The world of tax planning is facing its most significant period of change. Large-scale readjustments in the global economy and new ways of doing business have created not only the need for change, but also a significant appetite for such change.

“With the full realisation of the AEC in the picture, it’s crucial that the government pursues thorough tax reforms in a bid to bolster Thai companies to make overseas investments, and on the other hand attract foreign inflows into the country,” Sira added.

Thailand is looking to become a base for multinational companies to set up a Regional Operating Headquarters (ROH) and expand operations throughout Southeast Asia as governments break down trade and investment barriers. Strategically located in the middle of the region, Thailand’s solid infrastructure, skilled labour, access to raw materials and attractive tax incentive make it ideal for companies looking to save costs and remain competitive.

Thavorn Rujivanarom, Lead Partner at PwC Tax & Legal Consultants Ltd., said the Thai tax system has seen several improvements in recent years as a result of significant efforts by the authorities.

“Key changes include the long-awaited cut in corporate income tax to 20%, in order to promote more investment, whereas our personal income tax, or PIT rate, currently stands at 37%, compared with the 2013 ASEAN PIT average rate of 31%, which will be slashed to 35%, subject to the Cabinet’s approval,” Thavorn said.

“To a degree, the tax cut on many fronts would inevitably result in a loss of the government’s revenue, but in return, it would also help increase the country’s competitiveness,” he added.

The Revenue Department is looking to improve the efficiency of tax collection, broaden the tax base and increase enforcement of tax laws and regulations.

Thavorn said that other considerations should also be taken into account when planning for tax reforms so as to encourage inbound investment and retain the cash flow within the country; for example, reduced trade barriers and support for Thai operators in outbound investment and trade (e.g. income tax exemptions for offshore investment, Section 70 ter, etc).

“Other leading tax enforcement focus areas worth crucial consideration also include adopting anti-tax-avoidance legislation to include the issues of thin capitalisation, foreign-controlled corporations and general anti-avoidance rules etc. to protect the country from any abusive tax scheme,” he added.

Thailand is restructuring its tax revenue to rely less on income tax and more on consumer, wealth and asset taxes as the ageing population expands, according to the Finance

Ministry’s Fiscal Policy Office (FPO).

The latest was the government’s approval of the proposed rate of taxation on unused or empty plots as being at least 0.5% of the value of the land.

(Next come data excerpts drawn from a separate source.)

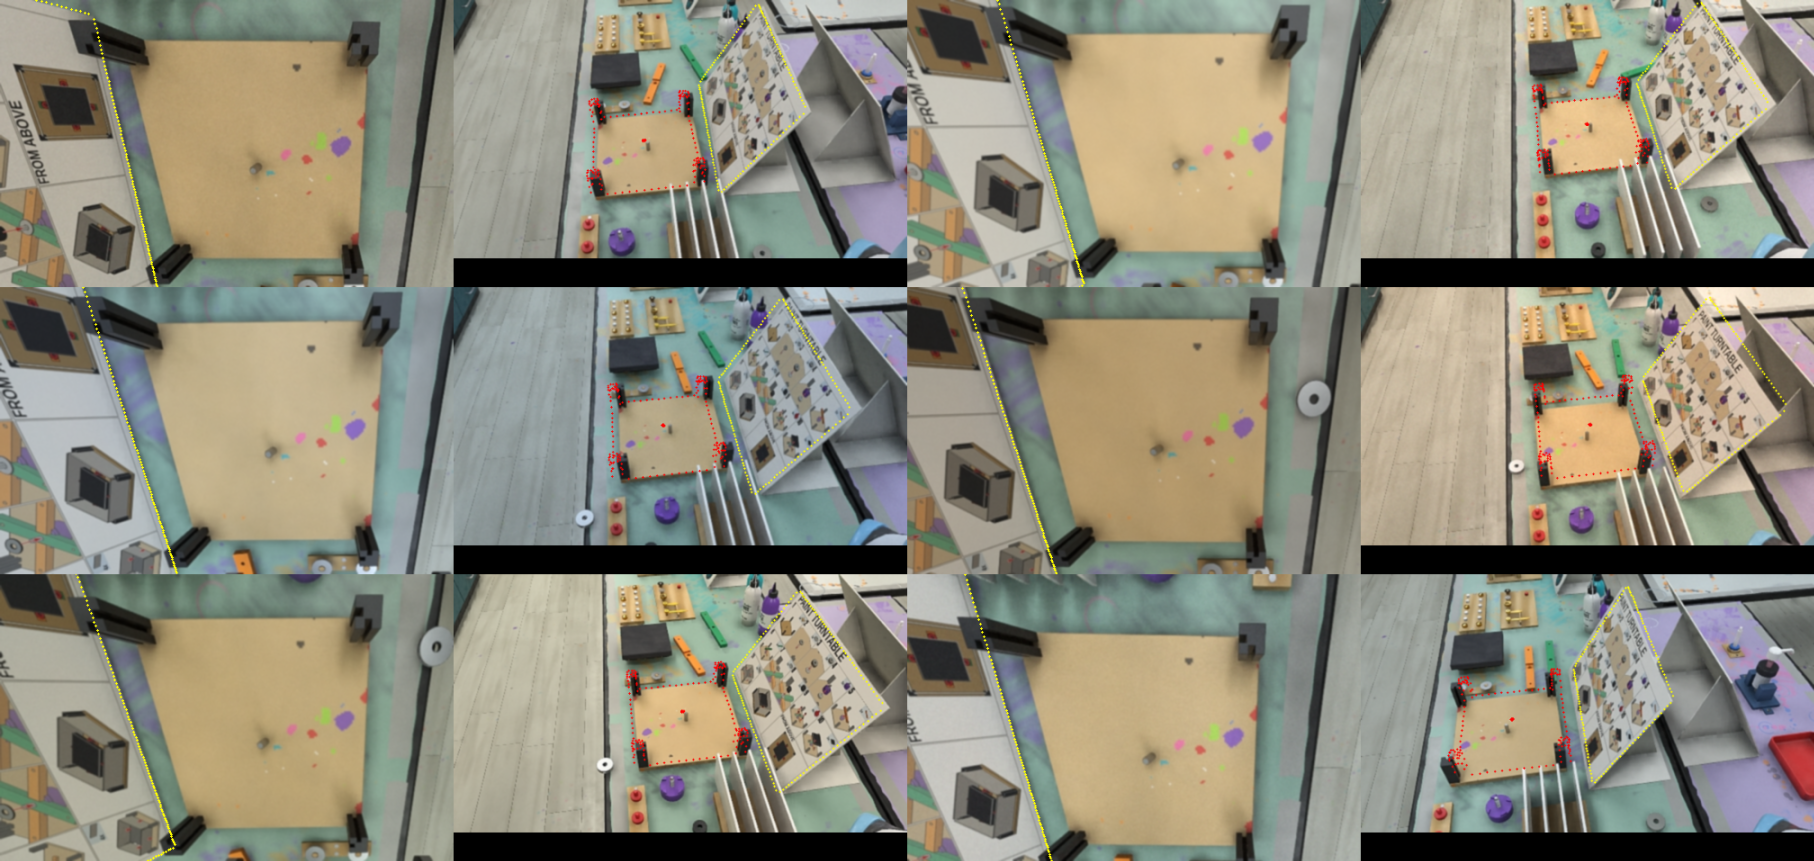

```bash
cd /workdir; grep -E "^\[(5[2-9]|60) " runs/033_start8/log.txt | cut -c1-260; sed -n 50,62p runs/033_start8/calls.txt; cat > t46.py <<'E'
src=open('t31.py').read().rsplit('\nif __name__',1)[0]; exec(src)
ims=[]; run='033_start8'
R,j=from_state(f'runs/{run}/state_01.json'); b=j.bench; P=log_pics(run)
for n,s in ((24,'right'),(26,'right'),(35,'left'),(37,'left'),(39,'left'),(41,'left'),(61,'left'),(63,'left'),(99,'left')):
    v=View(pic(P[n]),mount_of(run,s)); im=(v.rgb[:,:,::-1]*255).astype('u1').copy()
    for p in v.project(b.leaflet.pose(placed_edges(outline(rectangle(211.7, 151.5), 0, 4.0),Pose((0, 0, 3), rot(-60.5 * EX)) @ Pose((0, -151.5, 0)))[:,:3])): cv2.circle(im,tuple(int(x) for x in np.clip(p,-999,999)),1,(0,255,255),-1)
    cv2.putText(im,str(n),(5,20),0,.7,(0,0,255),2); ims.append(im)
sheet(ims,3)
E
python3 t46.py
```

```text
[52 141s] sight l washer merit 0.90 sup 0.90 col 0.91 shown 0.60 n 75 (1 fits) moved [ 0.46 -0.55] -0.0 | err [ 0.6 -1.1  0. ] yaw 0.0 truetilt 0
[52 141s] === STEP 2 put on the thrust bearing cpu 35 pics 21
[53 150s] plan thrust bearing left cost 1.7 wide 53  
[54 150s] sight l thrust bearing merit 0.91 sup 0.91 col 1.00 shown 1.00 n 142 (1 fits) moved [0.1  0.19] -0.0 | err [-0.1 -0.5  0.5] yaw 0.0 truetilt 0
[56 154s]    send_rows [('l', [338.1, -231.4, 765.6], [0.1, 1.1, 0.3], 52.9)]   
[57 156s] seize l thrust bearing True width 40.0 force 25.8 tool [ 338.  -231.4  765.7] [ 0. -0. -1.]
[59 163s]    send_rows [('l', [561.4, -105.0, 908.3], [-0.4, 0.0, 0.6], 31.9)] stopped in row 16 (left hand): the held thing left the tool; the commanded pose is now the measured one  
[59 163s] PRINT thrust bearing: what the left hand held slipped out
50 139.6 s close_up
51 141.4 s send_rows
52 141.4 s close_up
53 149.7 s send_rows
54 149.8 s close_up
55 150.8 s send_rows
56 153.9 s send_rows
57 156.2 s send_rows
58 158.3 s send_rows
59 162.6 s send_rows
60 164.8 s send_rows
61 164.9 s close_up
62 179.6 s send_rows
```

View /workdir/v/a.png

Thailand’s tax revenue for the fiscal year 2013 (ending Sept 30) grew by 9.2% to 2.16 trillion baht, and 2.7% higher than the target, partly due to above-target tax collection by non-Finance Ministry state agencies, higher-than-expected revenue from petroleum concessions plus special revenue from the telecom regulator’s auction of the 3G 2.1-gigahertz spectrum, the FPO had said earlier this month.

The Revenue Department’s total tax collection stood at 1.76 trillion baht, below target by 9.29 billion baht or 0.5%, but 9.1% higher than last year’s.

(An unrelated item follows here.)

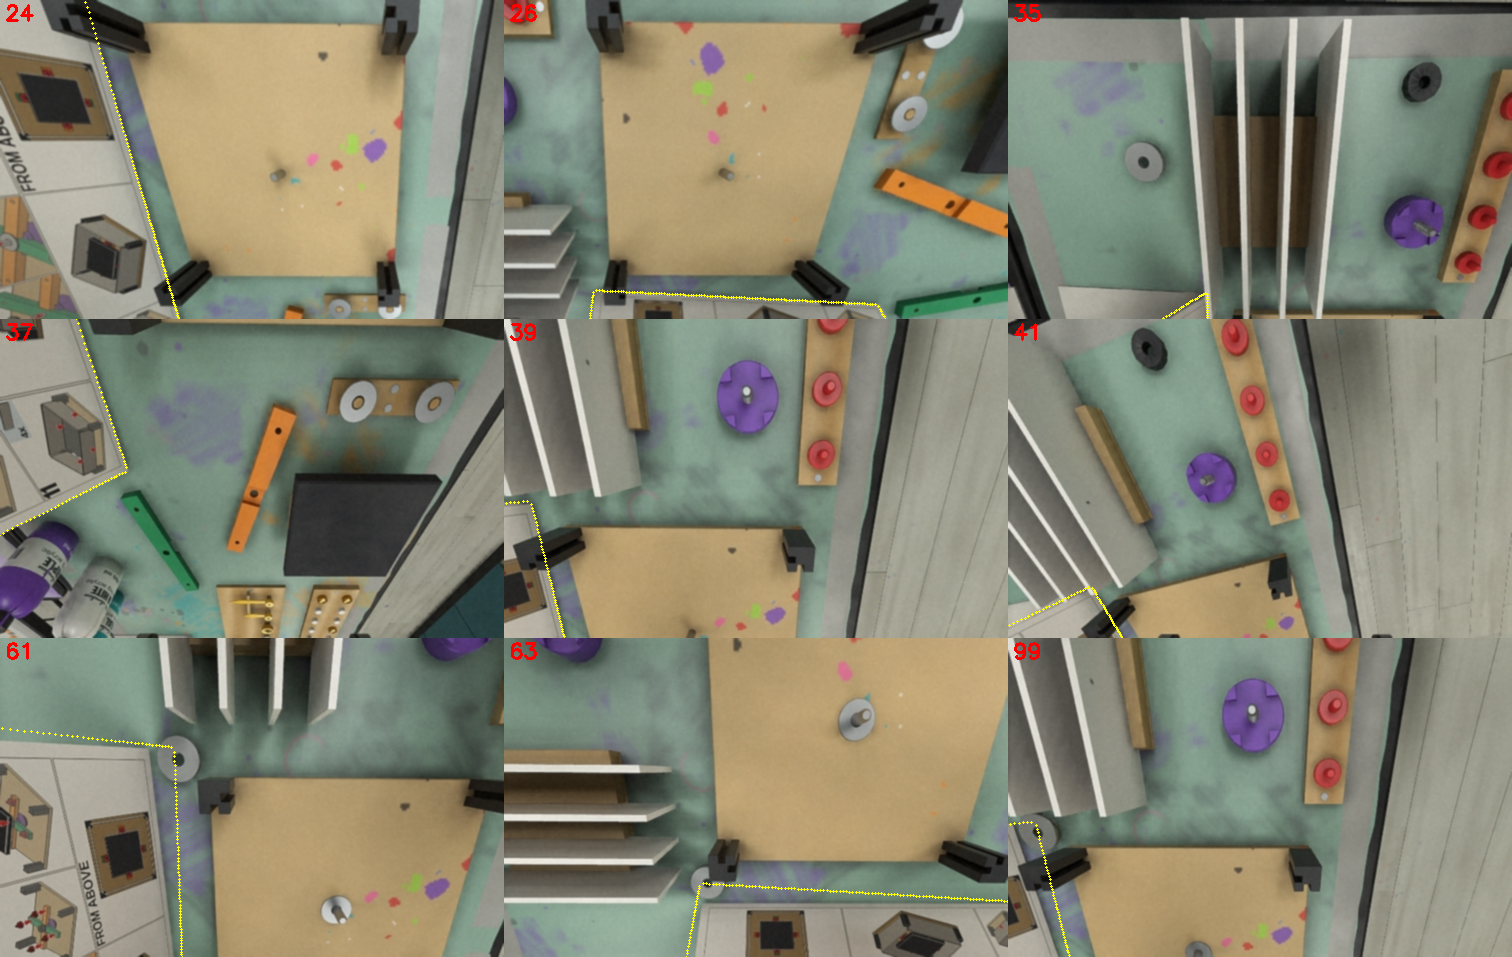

“All in all, there have been many improvements in the Thai tax system in recent years but whether this will truly make paying taxes fairer, easier or mutually beneficial will depend on the effectiveness of the authorities’ efforts to improve tax collection without creating an additional burden to the business entity so that business can focus its attention on improving its sales and bottom lines,” he concluded.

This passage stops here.